I only know of Microsoft and email from the corporate world and instinctively want to put as much distance as I can between that and myself. How is it working for you?

[–] [email protected] 1 points 1 year ago

I don't personally use it, but from what I've heard the folks that do love it, and I was considering it until I saw they were deprecating it, so presumably at some point you'd be forced into either one of their more popular consumer Office365 products or into one of the entry level M365 business tier products.

I saw another thread recently where someone said they setup a NixOS mailserver based on the instructions here and had great success

[–] [email protected] 1 points 1 year ago

Check into Google workspaces, it’s a paid service now but I got a family email set up 20 years ago and it’s awesome. You get all the access to Google stuff, administration, there’s plugins and stuff it’s just a Google account with a cooler email and an admin panel really.

[–] [email protected] 1 points 1 year ago

Read about Google workspaces

[–] [email protected] 1 points 1 year ago

I'm in the same boat. I use Cloudflare email routing to route mail for my domain to Gmail. That covers the inbound email, CF routing provides a catch-all option and you can direct individual addresses to different inboxes.

For outbound, just use any provider that gives SMTP for custom domain. I used Zoho for a while, recently went back to running my own server for outbound. In Gmail web interface, you can add other addresses to send mail as using external SMTP servers.

All of this is of course not very good privacy-wise. Both CF and Google can read your mail... But putting that aside, the setup works really well. You can get your custom domain to Gmail with the price of a cheap email service. Zoho is around 10€ / year, but you could even use something like Amazon SES, I understand with low volumes it's practically free.
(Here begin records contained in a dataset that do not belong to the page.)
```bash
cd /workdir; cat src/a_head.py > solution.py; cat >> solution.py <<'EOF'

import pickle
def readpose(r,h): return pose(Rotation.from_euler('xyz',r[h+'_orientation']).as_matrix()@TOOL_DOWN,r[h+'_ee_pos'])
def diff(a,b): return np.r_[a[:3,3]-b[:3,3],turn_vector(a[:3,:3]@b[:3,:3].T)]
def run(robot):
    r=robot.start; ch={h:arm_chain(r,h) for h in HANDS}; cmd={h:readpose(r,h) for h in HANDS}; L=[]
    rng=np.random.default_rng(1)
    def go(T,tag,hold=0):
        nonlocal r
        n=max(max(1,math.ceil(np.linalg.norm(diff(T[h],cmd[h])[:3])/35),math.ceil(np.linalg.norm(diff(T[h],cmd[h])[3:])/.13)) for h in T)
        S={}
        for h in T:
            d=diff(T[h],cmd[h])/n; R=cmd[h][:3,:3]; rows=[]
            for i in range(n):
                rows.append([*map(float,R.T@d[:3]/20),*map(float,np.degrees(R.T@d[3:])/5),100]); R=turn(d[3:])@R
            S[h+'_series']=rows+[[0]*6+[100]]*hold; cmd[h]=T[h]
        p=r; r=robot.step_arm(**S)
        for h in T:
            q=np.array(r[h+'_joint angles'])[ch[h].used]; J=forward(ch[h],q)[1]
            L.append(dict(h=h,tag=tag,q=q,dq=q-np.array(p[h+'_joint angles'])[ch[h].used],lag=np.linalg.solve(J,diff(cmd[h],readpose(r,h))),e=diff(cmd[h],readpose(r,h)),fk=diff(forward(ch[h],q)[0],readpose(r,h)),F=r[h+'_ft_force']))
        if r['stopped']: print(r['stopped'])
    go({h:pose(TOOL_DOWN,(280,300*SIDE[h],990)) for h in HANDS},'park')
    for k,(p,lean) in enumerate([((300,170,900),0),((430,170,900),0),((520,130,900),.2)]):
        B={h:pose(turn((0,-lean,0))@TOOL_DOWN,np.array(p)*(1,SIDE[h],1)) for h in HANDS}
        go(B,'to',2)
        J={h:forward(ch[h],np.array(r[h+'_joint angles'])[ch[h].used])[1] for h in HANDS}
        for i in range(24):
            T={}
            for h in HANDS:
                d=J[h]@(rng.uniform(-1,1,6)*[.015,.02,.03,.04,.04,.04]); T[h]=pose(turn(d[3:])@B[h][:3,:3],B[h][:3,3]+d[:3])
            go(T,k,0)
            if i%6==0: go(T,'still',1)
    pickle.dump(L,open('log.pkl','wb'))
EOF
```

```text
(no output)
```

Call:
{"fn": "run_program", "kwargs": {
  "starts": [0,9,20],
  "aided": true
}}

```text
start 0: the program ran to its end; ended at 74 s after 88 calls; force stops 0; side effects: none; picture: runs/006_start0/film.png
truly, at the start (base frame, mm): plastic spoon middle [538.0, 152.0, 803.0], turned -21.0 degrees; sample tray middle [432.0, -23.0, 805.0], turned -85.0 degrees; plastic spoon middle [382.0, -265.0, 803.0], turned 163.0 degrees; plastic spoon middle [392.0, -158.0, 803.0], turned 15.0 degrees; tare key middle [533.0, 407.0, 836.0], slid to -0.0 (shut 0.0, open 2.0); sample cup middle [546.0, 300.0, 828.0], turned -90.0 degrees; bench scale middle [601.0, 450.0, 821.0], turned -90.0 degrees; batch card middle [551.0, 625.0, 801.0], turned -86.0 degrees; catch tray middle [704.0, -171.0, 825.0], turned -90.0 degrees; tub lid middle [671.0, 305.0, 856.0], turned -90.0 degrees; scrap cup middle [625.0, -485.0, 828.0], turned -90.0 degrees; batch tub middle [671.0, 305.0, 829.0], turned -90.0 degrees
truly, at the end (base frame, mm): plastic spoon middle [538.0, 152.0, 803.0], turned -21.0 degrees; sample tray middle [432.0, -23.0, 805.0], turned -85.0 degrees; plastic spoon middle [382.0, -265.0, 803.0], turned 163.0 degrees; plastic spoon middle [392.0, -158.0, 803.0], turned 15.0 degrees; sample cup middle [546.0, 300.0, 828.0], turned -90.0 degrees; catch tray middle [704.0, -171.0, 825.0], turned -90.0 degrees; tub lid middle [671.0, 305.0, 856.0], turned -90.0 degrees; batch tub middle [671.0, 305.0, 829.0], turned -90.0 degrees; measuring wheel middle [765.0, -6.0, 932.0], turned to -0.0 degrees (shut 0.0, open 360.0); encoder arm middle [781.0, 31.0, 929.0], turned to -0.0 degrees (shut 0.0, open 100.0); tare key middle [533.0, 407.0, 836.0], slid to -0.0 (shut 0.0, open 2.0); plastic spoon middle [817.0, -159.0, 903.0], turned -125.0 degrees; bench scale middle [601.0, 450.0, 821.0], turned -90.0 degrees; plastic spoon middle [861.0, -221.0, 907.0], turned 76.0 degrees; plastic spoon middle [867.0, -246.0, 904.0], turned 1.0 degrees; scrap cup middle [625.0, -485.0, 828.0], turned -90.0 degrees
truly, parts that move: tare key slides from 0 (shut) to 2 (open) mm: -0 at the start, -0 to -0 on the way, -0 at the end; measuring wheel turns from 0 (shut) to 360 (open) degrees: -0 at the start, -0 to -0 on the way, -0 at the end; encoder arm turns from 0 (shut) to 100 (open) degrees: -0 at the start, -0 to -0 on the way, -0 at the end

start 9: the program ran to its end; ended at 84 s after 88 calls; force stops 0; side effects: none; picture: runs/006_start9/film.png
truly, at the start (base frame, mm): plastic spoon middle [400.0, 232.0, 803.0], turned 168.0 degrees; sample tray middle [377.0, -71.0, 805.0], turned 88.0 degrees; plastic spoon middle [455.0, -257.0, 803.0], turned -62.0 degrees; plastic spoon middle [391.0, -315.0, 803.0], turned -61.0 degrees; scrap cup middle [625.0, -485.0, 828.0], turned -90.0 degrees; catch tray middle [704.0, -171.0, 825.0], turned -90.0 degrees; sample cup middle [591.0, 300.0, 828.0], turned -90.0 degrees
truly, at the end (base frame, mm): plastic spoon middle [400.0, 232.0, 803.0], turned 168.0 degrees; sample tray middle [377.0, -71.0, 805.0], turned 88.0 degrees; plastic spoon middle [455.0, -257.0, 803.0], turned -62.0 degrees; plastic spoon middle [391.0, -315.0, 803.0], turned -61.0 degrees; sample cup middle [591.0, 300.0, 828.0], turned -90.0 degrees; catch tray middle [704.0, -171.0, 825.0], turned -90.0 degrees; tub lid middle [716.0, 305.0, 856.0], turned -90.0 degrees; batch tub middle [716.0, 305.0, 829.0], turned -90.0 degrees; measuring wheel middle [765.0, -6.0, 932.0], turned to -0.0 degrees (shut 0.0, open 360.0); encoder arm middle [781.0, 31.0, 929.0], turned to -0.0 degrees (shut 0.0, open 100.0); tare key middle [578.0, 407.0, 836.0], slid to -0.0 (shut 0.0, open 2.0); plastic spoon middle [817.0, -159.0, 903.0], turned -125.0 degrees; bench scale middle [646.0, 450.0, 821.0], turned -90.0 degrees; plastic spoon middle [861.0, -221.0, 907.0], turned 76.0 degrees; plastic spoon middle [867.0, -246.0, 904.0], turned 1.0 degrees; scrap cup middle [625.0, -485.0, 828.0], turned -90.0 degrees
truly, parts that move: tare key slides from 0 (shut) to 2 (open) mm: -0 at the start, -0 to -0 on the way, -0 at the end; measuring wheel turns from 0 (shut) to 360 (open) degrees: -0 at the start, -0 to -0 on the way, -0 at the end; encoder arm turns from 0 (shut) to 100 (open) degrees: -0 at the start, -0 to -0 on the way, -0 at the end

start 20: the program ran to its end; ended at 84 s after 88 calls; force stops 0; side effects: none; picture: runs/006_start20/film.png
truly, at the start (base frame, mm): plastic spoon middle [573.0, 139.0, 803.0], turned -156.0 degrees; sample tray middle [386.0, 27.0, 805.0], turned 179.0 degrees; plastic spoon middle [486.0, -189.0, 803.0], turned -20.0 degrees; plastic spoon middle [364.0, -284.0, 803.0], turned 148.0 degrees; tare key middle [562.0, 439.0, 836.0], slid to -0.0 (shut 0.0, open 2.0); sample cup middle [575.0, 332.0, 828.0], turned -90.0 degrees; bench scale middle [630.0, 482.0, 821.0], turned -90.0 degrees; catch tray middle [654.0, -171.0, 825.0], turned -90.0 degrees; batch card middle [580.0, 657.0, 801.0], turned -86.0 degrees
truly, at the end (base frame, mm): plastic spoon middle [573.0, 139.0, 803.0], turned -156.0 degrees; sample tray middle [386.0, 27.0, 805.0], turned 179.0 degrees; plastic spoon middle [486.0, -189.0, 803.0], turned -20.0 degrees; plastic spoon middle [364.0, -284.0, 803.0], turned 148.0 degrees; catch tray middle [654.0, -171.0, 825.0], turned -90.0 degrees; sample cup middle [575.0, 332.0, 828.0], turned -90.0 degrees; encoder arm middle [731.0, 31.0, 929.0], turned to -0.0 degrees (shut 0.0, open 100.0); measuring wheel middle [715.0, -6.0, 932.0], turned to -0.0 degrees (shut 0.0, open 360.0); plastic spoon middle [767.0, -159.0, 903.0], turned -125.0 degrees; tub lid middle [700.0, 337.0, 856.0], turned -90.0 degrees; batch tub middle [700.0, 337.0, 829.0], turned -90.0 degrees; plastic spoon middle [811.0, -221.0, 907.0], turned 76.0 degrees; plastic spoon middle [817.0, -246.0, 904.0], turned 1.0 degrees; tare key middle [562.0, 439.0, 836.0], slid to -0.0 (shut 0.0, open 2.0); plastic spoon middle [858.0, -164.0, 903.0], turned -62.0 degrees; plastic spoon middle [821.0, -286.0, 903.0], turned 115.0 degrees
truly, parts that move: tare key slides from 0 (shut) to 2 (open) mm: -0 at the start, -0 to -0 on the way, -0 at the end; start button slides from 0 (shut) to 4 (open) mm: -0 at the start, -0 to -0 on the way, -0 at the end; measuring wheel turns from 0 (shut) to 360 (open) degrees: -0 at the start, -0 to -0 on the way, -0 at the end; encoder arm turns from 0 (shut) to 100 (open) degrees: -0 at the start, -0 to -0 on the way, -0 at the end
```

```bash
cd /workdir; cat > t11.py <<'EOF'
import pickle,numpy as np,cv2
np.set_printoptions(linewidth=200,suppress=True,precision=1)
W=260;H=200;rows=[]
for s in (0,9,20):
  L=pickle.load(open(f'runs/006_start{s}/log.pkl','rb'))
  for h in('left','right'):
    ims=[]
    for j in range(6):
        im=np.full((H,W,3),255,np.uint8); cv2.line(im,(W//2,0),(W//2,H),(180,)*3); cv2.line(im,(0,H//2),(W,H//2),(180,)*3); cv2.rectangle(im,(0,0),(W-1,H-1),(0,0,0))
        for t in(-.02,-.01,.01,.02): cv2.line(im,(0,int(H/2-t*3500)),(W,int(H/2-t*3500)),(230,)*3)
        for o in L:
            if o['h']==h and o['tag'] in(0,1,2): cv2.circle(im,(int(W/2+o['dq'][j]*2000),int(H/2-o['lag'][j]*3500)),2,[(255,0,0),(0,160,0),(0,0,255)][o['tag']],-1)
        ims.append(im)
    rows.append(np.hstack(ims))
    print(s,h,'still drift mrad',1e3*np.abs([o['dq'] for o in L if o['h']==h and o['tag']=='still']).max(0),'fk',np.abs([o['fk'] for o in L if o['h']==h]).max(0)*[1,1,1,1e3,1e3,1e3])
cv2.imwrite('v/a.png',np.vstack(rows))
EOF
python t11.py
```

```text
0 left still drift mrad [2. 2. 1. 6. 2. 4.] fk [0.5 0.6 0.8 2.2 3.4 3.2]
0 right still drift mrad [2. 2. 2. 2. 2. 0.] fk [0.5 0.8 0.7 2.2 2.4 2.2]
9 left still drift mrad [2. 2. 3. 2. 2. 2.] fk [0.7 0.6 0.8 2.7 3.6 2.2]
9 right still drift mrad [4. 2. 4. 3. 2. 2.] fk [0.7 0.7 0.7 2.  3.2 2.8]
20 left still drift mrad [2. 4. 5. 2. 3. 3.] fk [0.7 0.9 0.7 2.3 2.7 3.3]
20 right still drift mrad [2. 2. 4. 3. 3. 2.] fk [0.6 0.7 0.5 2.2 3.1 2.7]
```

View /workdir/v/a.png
I thought about just forwarding from my own MX to Gmail, but that may cause problems if spam gets forwarded. SPF + DKIM setup is simple for traditional use, but forwarding all mail requires the original headers included in the fw mails, seemed like CF probably knows how to handle that better than me.

[–] [email protected] 1 points 1 year ago

I use namecheap’s email service privateemail since a couple of years. Google workspace was great, but don’t need the other features anymore and this is fifth of the price https://www.namecheap.com/hosting/email/

[–] [email protected] 1 points 1 year ago* (last edited 1 year ago)

I use mailbox.org - they recently changed the pricing and now you'll have to pay a minimum of €3/month to have your custom domain.

IIUC apple has an email offer at $1/month that allows a (or many? idk) custom domain and wildcard mailbox.

Honestly, I am considering doing the opposite and starting to self host my email... I loathe comparing the differences between various plans/tiers of the various providers and with commercial email one is bound to do that once in a while (plus €3/month is kinda steep... I mean... not that it's a very high price per se, but I pay some €6/year for a certified email mailbox and it's kinda strange to pay much more for a "normal" one)

[–] [email protected] 1 points 1 year ago

Purelymail.com sound great for your use case, it's also very cheap.